После его смерти Нина продала лесопромышленнику дубовый участок под вырубку: тот предложил пять тысяч, и она, не думая, подписала контракт. Только потом выяснилось, что те дубы стоили никак не меньше тридцати тысяч. Теперь Нина торговалась за все: не уступала даже инокиням, которые покупали у нее смородиновый лист для засолки огурцов.
И все
Нина утешала себя, что война скоро кончится, солдаты вернутся с фронта, порядок восстановится, а земля никуда не убежит. Пока все ее надежды были на завод. В низком каменном здании стояли два станка для чесания льна и восемь, — для прядения. В другом цеху в пыли и грохоте работали солдатки-ткачихи, во флигелях бабы кроили и шили рукавицы и винтовочные ремни. Здесь же ползала голоштанная ребятня. Нина смотрела на чумазых больных детей, хмурилась и обещала работницам завести ясли. Но для этого нужны деньги, а откуда их взять? Дядя Гриша говорил, что сперва надо сменить натяжной механизм, из-за которого рвалось волокно.

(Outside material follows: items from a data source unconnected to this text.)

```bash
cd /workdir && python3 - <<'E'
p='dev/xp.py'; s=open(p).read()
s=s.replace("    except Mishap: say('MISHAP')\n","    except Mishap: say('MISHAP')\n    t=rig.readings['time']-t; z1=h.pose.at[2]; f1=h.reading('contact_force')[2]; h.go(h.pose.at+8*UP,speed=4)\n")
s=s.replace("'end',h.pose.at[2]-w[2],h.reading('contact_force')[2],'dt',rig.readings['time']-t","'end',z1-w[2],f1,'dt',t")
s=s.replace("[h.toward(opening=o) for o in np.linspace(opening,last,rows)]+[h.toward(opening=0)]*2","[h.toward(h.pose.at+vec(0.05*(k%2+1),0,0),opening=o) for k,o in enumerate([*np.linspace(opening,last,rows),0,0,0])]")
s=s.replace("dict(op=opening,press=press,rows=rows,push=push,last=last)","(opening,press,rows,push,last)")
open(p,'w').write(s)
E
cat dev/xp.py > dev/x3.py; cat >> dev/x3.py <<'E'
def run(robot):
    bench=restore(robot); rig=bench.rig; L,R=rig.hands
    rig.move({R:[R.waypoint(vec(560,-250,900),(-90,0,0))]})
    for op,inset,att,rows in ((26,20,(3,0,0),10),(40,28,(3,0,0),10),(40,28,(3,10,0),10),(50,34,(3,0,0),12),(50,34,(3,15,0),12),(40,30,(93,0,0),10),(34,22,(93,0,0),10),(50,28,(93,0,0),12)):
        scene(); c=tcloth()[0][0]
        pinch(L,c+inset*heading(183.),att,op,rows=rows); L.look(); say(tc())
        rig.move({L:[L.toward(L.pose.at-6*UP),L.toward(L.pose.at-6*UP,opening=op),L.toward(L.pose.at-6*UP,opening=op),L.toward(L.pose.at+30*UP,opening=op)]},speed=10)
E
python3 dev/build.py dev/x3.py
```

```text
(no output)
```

Быть владелицей предприятия — это постоянно делать выбор между собственным кошельком, нуждами завода и требованиями работников. Не потратишься на ремонт машин — всё встанет, не прибавишь жалованья ткачихам — они вой поднимут, а то и вовсе разломают оборудование. И кому какое дело, что дома у хозяйки протекают потолки и от сырости обваливается штукатурка?
7
После обедни отец Афанасий позвал баб на богоугодное дело — помочь с уборкой хлеба. Бабы, нарядные, цветистые, веселые, отправились на жнивье. Нина пошла посмотреть на работу, не утерпела и тоже попросила серп.
— Э, барыня, да ты не смогешь, — пересмеивались они, но все же показали ей, как надо захватить горсть стеблей и ударить серпом под самый корень, чтобы поменьше пропадало соломы.
Через десять минут Нина устала: вроде простые движения, но все время внаклонку, в монотонном ритме.
Бабы быстро убрали поповский хлеб. Назад пошли с песнями, ввалились во двор к батюшке.
— Ай, милые, ай, любезные бабоньки мои! — хлопотал отец Афанасий и наливал каждой по стаканчику водки.
Матушка приготовила угощение для работниц, напекла черных калиток с творогом, поставила на лед ведра с квасом. На козлах доски, накрытые чистыми полотенцами, в больших тарелках круто посоленные огурцы и жареная рыба с зеленым луком. Запыхавшиеся поповны тащили пироги — с рисом, с капустой, с изюмом, с вареньем; резали их широкими ломтями. Из бутылок лился квас. Кружек и чашек, собранных по избам, не хватало, и их передавали из рук в руки.
Дядя Гриша позвал Нину ужинать на приступки к сараю, откуда всех хорошо было видно.
— Помнишь старого барина Мохова? — спросил он, сворачивая цигарку.
Нина кивнула: Мохов всегда ездил в гости с чемоданом шишек для самовара. Он утверждал, что они у него самые пахучие.
Дядя Гриша закурил:
— Нет больше моховской усадьбы. И соснового бора тоже нет. Все вырубили, да так и оставили: лошадей нет вывозить.
— Зачем же срубили? — нахмурившись, спросила Нина.
— А чего его жалеть? Он помещичий. К моховским мужикам неделю назад явился какой-то тип, назвался революционным матросом и подговорил их разграбить господский дом. Пришли в три ночи с топорами: боялись, вдруг барин будет из ружья палить? А он в город уехал… Так что дом сожгли, коров перерезали, а лебедям на пруду б'oшки поскручивали. Они спали, лебеди-то, — бери их голыми руками.